Dalam kesempatan tersebut TB Silalahi Center juga ikut berpartisipasi. Beberapa koleksi dari Museum Batak TB Silalahi di Balige yang terkait fashion ditampilkan dalam pameran tersebut. Tidak hanya jenis tenunan, juga perhiasan-perhiasan dari emas dan tembaga yang dulu dipakai orang Batak dulunya.
"Kami memang tengah mempersiapkan sebuah Museum Batak terbesar sehingga kami akan terus aktif mengumpulkan dari masyarakat maupun kolektor di negara lain benda-benda yang dulu dipakai masyarakat Batak untuk koleksi museum tersebut. Termasuk Ulos dan perhiasan-perhiasan jaman dulu," jelas Masrina Silalahi dari TB Silalahi Center.

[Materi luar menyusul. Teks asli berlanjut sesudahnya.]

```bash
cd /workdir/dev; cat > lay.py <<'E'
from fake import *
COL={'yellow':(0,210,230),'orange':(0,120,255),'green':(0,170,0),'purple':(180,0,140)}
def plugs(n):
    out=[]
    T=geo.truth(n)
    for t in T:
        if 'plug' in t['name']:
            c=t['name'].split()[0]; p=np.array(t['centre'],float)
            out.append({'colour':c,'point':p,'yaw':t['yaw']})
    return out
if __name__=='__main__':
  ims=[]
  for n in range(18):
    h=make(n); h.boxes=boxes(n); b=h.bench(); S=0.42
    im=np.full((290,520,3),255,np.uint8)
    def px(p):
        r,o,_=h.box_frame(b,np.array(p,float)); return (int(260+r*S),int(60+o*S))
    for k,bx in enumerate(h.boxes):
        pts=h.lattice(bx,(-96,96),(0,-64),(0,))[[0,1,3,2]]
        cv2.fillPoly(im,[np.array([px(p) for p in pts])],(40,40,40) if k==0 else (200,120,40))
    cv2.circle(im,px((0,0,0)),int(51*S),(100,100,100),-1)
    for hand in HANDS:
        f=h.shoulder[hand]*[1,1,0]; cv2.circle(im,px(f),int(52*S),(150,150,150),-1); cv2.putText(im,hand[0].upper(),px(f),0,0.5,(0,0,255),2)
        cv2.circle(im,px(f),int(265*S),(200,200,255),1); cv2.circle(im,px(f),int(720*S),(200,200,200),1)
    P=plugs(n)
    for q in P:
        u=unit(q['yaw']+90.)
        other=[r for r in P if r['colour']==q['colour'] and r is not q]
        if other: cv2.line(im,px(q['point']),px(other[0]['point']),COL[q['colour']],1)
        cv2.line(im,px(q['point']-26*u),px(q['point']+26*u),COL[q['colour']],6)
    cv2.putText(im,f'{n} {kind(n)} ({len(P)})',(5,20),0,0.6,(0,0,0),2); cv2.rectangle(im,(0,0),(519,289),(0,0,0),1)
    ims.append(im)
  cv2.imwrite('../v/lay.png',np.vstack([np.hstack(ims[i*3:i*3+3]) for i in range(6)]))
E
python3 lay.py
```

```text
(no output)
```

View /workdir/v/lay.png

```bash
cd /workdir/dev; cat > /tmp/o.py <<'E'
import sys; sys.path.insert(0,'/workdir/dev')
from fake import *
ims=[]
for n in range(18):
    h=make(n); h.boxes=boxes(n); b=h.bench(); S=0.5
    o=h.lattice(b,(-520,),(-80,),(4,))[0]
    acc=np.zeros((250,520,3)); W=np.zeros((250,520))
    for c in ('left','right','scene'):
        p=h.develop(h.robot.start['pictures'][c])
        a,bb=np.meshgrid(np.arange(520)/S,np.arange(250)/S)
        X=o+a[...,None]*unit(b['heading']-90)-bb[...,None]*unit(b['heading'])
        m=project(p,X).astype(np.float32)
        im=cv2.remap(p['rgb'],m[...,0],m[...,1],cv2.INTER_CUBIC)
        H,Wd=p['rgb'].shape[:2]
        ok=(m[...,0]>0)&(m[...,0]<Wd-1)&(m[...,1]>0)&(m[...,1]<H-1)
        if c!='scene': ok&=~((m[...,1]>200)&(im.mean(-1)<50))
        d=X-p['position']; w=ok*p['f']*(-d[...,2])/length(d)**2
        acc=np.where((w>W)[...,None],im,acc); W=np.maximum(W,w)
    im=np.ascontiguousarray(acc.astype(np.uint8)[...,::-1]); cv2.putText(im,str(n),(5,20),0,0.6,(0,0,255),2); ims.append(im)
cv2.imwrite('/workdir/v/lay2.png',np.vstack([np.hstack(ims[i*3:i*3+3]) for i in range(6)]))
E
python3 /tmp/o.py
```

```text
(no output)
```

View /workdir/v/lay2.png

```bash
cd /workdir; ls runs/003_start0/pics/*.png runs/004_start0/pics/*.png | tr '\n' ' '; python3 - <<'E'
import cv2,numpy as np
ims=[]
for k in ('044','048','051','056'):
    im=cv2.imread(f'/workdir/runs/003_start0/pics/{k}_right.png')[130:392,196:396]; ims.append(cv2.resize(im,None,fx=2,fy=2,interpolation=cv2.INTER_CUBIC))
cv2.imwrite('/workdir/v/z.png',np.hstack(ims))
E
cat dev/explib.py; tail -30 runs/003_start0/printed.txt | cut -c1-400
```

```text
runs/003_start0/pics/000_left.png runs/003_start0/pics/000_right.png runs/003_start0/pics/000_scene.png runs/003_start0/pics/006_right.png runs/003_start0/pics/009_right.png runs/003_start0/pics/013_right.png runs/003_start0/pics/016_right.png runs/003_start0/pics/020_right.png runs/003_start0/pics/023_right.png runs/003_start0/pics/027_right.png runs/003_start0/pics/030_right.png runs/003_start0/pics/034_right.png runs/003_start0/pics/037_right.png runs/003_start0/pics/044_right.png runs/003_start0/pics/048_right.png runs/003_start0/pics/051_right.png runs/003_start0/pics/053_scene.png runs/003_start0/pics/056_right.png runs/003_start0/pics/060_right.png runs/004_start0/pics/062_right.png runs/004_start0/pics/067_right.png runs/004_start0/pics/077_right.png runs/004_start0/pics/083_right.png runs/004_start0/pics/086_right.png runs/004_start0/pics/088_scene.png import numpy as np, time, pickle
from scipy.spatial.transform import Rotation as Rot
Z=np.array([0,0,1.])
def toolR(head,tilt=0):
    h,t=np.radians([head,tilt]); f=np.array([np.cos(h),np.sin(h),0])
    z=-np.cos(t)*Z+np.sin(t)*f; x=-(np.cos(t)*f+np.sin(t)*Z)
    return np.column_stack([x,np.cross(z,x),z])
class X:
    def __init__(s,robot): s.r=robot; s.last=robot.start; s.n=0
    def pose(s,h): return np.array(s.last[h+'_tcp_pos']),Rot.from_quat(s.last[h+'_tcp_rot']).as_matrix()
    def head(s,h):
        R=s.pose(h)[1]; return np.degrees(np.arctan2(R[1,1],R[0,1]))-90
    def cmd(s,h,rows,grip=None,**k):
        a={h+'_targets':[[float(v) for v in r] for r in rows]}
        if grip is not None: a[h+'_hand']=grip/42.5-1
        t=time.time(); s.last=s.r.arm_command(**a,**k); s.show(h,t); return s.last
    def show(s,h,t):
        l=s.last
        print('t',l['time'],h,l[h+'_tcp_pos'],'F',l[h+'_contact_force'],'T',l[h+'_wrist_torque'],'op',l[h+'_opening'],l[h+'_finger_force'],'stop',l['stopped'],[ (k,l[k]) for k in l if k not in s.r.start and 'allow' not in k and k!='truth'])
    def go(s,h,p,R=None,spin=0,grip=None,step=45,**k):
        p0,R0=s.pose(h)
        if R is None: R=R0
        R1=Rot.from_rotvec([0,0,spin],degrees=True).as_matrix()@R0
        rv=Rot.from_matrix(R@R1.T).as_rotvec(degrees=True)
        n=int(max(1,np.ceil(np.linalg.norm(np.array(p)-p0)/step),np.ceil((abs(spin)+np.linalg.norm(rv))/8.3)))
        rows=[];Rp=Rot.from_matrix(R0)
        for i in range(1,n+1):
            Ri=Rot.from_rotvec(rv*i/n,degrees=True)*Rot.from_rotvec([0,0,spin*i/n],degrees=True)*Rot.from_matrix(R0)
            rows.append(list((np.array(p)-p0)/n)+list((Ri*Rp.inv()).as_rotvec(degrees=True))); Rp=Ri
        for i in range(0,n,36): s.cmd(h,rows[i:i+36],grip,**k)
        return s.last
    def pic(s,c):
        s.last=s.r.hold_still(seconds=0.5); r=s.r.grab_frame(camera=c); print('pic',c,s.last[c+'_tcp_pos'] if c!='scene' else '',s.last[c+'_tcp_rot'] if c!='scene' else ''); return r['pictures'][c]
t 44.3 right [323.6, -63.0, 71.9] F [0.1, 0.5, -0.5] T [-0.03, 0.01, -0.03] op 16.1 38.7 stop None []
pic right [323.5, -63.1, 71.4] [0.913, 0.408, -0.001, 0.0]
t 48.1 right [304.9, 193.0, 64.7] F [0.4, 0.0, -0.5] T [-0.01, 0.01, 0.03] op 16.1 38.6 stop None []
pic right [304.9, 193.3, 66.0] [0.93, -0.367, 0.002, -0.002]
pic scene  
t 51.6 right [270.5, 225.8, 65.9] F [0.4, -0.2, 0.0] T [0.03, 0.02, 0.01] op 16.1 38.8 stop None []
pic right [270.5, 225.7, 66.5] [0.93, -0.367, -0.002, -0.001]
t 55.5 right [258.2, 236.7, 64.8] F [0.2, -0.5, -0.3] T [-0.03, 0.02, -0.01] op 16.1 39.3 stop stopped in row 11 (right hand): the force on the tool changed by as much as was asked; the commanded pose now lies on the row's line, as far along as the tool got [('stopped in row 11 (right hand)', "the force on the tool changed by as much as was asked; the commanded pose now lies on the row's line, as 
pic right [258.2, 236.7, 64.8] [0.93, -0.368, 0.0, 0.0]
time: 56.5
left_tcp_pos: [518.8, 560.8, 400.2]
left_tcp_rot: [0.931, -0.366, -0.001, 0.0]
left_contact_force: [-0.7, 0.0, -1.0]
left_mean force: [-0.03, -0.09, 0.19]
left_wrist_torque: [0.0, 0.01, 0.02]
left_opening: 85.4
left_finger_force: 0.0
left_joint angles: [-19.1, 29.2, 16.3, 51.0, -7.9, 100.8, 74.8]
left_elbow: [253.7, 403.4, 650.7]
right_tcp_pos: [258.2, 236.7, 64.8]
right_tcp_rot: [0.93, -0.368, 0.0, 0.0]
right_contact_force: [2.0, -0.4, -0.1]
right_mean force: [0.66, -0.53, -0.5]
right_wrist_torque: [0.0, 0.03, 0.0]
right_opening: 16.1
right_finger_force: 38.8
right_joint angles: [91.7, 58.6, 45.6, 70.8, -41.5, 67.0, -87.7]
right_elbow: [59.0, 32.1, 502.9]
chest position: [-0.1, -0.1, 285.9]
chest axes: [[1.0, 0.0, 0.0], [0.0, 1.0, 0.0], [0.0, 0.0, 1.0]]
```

Jenis perhiasan berupa kalung dan bros dengan motif khas daerah di Sumut yang sebagian merupakan koleksi pribadi Fatimah Habibie juga ditampilan. Bahkan Poppy Darsono langsung membeli bros yang terlihat unik dan menarik itu.
Pengunjung pameran dapat menggali sebanyak-banyaknya informasi mengenai tenunan yang dipajang di lokasi pameran. Serta dapat menyaksikan pengrajin menenun langsung di area pameran. Dan untuk membuatnya lebih menarik, kalangan pelajar dan mahasiswa diundang untuk mengikuti Lomba Karya Tulis dengan tema Bangga dengan Tenun Sumatera Utara.
FASHION
Tidak cukup di situ, MFT’10 yang juga didukung Dinas Pariwisata Sumut menggelar seluruh jenis tenunan khas daerah ini dengan gaya yang atraktif dari para model profesional Jakarta dan Medan.
Setelahnya dilanjutkan dengan tampilan karya kolaborasi dari pengrajin tenunan daerah dan desainer. Tujuannya berusaha memberi warna modern, modis dan rasa nyaman saat tenunan dikenakan pada berbagai kesempatan.
Dengan demikian, diharapkan tenunan khas daerah semakin diminati sebagai bahan pakaian. Dan pada akhirnya ini akan membangkitkan kembali kejayaan tenunan khas Sumut di masa lalu.
Saksikan sendiri bagaimana 14 desainer dari Jakarta, Yogya dan Medan mempertegas keindahan tenunan tradisional dalam sentuhan modern.
Desainer kondang Indonesia Poppy Dharsono dan desainer senior lainnya Taruna K Kusmayadi, Jadin C Djamaluddin, Raisal Raiz dan Sofie mendukung kegiatan ini dengan menampilkan karya apik mereka dengan bahan tenun daerah Sumut.
Selain itu sudah tentu seluruh pengurus dan anggota APPMI Sumut juga tidak ketinggalan. Mulai dari Ketua, Nilawaty Iskandar, Wakil Ketua Hartono Gan serta Anwar Dhani, Corry, Henny Wong, Elina Lai, Dewi Rejeki, Irene Tio dan Mena Bahari.
Dengan memulai MFT di awal tahun ini, seperti mengawali mimpi memasuki dunia nyata. Akankah Hari Ulos akan terwujud? Jawabnya tergantung kita semua. Semoga saja!